Carl Whitmore is a methodical installer who has mounted, wired, and routed gear in more vehicle cabins than he can count. He thinks in steps, measurements, and the fitment details buyers miss — measure before you mount.

Jeep Grand Cherokee Cargo Dimensions for Sleeping (2024-2026)

The Short Answer

The current WL two-row Jeep Grand Cherokee publishes 37.7 cu ft behind the rear seats and 70.8 cu ft with them folded (per Jeep / U.S. News). That's a snug midsize floor — roughly 70 in to the folded seatbacks by owner reports, so measure yours — good for one adult flat or two cozy. Available Quadra-Lift air suspension lowers the load floor about an inch in Park to help you level a bed and reach rough trailheads.

The Grand Cherokee is a trail bed, not a family barge

Most people cross-shopping a Jeep Grand Cherokee to sleep in start with the wrong expectation, so let me reset it before you buy a pad you can't use. The current two-row WL Grand Cherokee publishes 37.7 cubic feet of cargo space behind the rear seats and 70.8 cubic feet with the second row folded, per Jeep's own specification sheet and U.S. News. Those are respectable midsize numbers — but they are the numbers of a premium two-row, not a cavernous three-row hauler, and that distinction is the whole story for a sleeper.

The trade the Grand Cherokee makes is deliberate: it gives up the sheer floor length of the bigger three-row Grand Cherokee L (which reaches 84.6 cubic feet folded, per Jeep) in exchange for genuine off-road hardware, a tighter turning body, and available Quadra-Lift air suspension.
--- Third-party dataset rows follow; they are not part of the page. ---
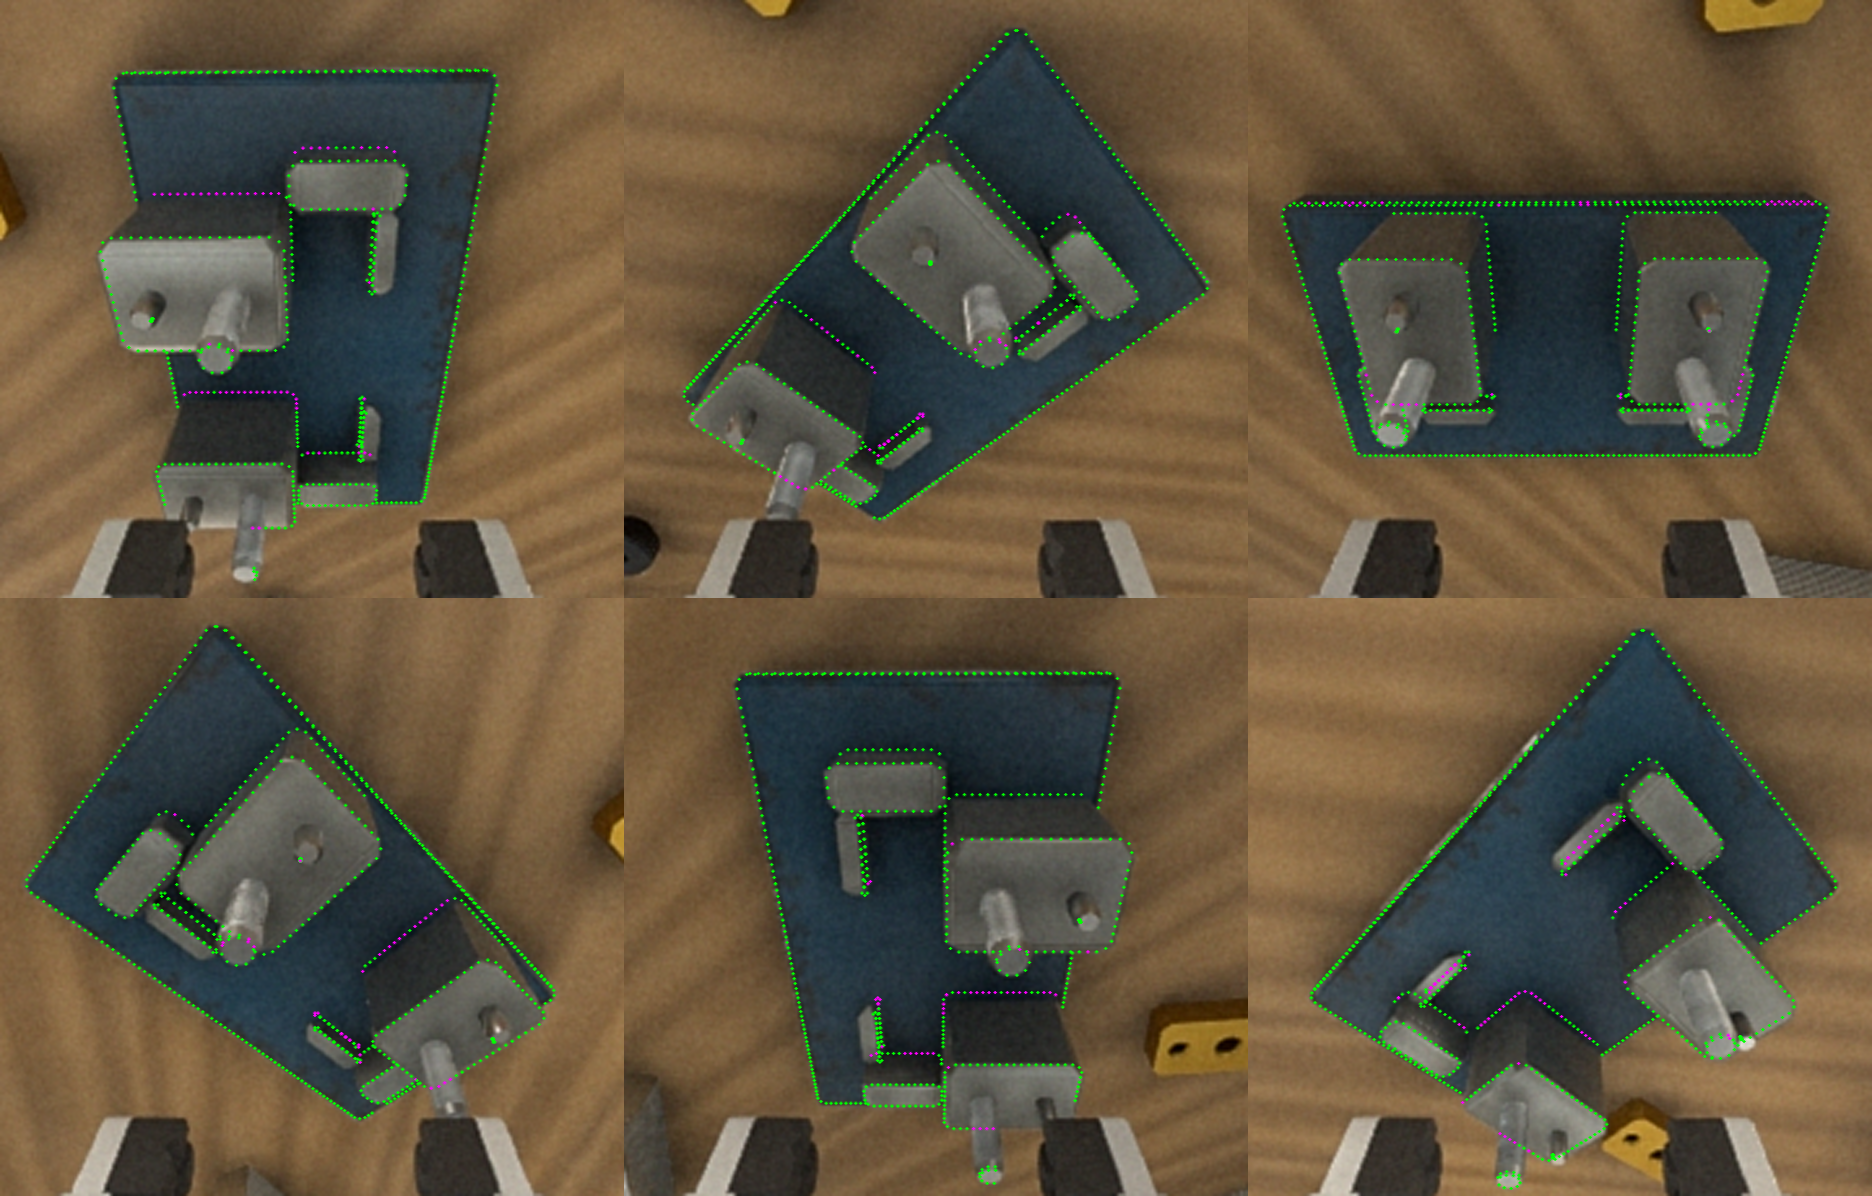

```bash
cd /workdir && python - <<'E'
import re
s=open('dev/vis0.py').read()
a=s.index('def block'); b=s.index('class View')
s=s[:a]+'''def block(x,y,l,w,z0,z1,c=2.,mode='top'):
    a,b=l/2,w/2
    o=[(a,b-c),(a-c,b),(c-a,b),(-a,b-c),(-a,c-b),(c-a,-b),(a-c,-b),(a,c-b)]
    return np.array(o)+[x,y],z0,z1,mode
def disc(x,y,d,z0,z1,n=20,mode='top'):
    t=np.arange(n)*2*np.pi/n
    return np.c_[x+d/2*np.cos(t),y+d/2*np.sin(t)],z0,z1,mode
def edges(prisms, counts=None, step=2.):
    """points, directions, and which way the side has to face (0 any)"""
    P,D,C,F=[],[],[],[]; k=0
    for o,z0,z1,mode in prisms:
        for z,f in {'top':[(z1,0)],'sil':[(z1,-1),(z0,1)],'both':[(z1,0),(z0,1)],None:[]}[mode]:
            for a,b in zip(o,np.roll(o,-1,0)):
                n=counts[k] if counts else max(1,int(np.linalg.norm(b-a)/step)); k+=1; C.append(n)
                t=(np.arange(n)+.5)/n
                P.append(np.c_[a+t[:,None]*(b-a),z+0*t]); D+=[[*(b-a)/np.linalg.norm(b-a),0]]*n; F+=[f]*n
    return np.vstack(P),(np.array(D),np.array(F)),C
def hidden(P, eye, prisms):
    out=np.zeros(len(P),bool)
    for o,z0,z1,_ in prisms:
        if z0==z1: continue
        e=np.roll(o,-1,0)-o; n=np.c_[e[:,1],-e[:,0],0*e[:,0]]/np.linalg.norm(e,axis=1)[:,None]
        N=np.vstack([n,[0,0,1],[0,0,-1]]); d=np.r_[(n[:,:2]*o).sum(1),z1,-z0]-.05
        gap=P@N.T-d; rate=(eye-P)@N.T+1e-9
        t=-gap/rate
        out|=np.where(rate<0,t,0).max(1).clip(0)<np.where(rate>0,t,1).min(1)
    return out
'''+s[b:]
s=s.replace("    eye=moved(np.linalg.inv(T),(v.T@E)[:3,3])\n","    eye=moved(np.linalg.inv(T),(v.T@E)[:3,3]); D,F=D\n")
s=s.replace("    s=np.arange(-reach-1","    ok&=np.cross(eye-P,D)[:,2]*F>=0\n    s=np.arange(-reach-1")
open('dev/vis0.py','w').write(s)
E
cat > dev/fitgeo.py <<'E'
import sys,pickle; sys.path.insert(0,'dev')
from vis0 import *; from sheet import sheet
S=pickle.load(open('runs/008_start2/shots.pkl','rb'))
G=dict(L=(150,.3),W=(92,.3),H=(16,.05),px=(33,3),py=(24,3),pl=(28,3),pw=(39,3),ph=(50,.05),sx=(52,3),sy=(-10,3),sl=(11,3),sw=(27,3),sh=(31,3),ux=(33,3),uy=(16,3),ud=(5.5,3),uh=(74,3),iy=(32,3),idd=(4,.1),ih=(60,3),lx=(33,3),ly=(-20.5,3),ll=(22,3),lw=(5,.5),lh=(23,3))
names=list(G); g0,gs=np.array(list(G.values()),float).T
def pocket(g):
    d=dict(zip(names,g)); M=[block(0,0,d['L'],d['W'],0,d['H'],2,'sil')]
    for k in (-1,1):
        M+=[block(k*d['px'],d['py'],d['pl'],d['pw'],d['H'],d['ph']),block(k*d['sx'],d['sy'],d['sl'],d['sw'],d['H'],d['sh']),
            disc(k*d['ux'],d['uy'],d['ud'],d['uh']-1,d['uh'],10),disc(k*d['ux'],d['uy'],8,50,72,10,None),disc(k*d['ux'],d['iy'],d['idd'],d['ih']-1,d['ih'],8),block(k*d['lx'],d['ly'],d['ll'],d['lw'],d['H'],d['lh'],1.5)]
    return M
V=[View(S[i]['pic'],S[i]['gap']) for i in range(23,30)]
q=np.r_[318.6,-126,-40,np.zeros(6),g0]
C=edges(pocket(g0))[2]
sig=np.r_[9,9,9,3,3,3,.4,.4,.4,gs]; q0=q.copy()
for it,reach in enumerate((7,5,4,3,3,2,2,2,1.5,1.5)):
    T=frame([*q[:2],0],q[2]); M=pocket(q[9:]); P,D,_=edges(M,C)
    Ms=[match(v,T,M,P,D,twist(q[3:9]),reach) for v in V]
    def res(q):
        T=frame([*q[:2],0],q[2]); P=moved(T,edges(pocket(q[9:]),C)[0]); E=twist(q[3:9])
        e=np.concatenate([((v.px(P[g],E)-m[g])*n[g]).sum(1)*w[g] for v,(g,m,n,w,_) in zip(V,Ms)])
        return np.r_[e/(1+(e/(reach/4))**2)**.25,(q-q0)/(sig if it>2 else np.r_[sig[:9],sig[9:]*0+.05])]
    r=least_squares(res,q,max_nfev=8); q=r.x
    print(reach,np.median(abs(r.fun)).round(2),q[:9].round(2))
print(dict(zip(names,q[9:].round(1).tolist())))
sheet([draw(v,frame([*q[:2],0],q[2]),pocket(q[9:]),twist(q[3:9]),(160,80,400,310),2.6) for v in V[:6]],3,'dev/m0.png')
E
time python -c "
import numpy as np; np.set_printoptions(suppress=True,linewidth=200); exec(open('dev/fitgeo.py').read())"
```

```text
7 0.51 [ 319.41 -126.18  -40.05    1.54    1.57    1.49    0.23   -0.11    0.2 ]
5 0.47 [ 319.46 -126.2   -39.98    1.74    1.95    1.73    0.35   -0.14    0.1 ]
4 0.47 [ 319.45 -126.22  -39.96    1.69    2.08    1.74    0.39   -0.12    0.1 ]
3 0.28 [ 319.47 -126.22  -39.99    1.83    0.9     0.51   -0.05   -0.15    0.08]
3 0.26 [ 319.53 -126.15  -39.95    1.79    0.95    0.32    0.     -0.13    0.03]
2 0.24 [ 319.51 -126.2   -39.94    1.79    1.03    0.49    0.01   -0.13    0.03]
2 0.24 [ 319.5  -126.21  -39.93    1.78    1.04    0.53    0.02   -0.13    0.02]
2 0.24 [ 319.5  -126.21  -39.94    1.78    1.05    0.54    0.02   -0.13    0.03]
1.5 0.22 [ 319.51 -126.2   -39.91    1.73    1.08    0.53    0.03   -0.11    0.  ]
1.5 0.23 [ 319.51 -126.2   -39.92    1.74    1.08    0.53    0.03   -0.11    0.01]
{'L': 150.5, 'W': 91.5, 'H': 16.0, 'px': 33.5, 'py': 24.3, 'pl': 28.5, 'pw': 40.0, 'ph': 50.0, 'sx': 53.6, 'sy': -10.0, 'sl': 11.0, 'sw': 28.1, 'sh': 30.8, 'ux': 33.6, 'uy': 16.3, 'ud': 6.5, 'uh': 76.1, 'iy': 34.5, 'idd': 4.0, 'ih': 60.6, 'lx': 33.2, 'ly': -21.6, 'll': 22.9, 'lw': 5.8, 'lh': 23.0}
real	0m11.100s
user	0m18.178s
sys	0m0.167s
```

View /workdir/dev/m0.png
In plain terms, this is an SUV you sleep in because it got you to the trailhead a soft crossover couldn't reach. It is a solid one-adult flat bed and a snug bed for two, and the rest of this guide walks the real figures — including the one Jeep doesn't publish, which you'll need a tape to settle. To soften the folded-floor step, see the right sleeping pad for the cargo floor.

Grand Cherokee cargo and sleeping figures, from the spec sheet

Here is what Jeep and the major databases publish for the two-row Grand Cherokee (WL generation, 2022-2026), with each configuration spelled out so you don't plan against the wrong floor:

SpecFigureConfiguration / note
Cargo volume, rear seats up37.7 cu ftbehind the second-row seats (per Jeep / U.S. News)
Cargo volume, rear seats folded70.8 cu ftsecond row down (the three-row L reaches 84.6, per Jeep)
Sleeping floor length, seats folded~70 in (approximate)tailgate to folded seatbacks — Jeep does not publish this; owner-reported, measure yours
Cargo opening width~42 inat the liftgate, per the dealer spec sheet (Elk Grove CDJR)
Width between wheel wellsmeasure yourselfnot published for the Grand Cherokee — plan on a midsize pinch
Overall length / width / height193.5 / 77.5 / 70.8 intwo-row body, per Edmunds
Air suspension (available)Quadra-Lift, ~4.1 in rangefour-corner air springs, ~1 in Park drop to load, per Jeep Canada
Power12V + available 115V outlet12V standard; 115V household outlet offered by trim, per dealer spec

Two of those rows carry a warning label, and they're the two that decide your night. Jeep publishes the cubic-foot volumes but not a sleeping-floor length and not the width between the wheel wells — so the ~70-inch figure below is an owner-reported approximation, not a factory number, and the usable width is something you settle with a tape on the actual truck. Everything with a named source attached is solid; everything marked approximate is yours to confirm.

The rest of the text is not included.